The 2022-2023 Bioethics Public Seminar Series continues this month with a webinar from Center Assistant Professor Megh Marathe, PhD, on “Expedient Classification: Diagnosis in Lived Experience and Medical Practice.” This virtual event is free to attend and open to all individuals. This event will be available as a live broadcast only.
Wednesday, March 22, 2023
1:30-2:30 PM EDT (UTC−04:00)
Zoom webinar registration: bit.ly/bioethics-marathe
This talk examines how doctors and patients distinguish between normal and pathological events through the case of epilepsy. Epilepsy is a chronic illness and disability characterized by recurrent and unpredictable seizures. Seizures are transient events during which people lose control over parts of body-mind function. The talk shows that the diagnostic boundary between seizure and non-seizure events is fluid, dynamic, and porous in lived experience and medical practice. Calling an event a seizure has consequences well beyond treatment, also affecting a patient’s financial stability, social participation, and life aspirations. Hence, doctors and patients take an expedient approach to classifying seizures, informally modifying the very definition of seizure to postpone or avoid severe consequences. Doing so enables doctors and patients to bend rigid classification schemes to suit the complex realities of people’s lives. This work advances scholarship on classification and expertise in information studies, science and technology studies, and disability studies.

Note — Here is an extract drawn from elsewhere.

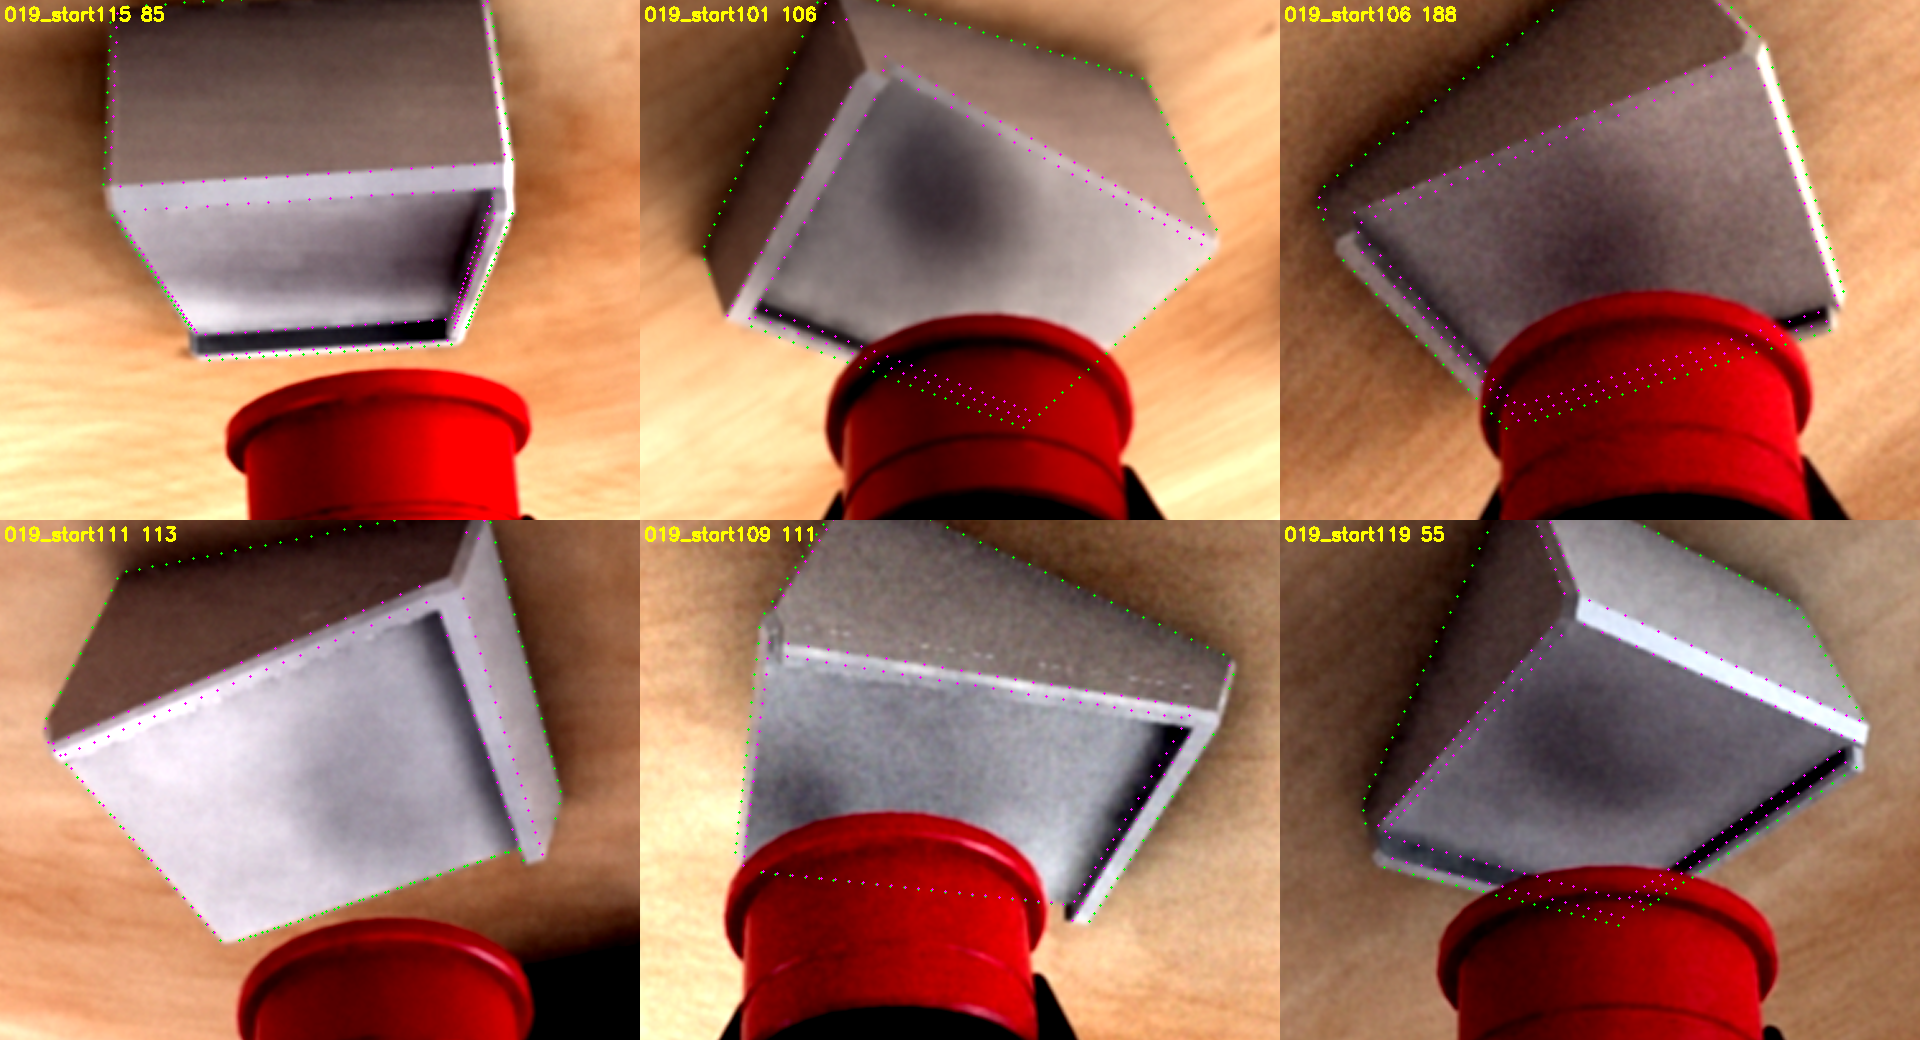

Megh Marathe is an assistant professor in the Center for Bioethics and Social Justice in the College of Human Medicine and the Department of Media and Information in the College of Communication Arts and Sciences at Michigan State University. Marathe’s research seeks to foster inclusion in expert practices and technologies by centering the perspectives of marginalized people. They do this by studying the experiences and practices of multiple stakeholders – doctors and patients, citizens and civic officials – that is, laypeople and professionals, people who are marginalized as well as those in powerful positions, to generate critical theory and practical interventions for inclusive practice and technology design. Marathe adopts an ethnographic approach that is inflected by their computer science training and software industry experience.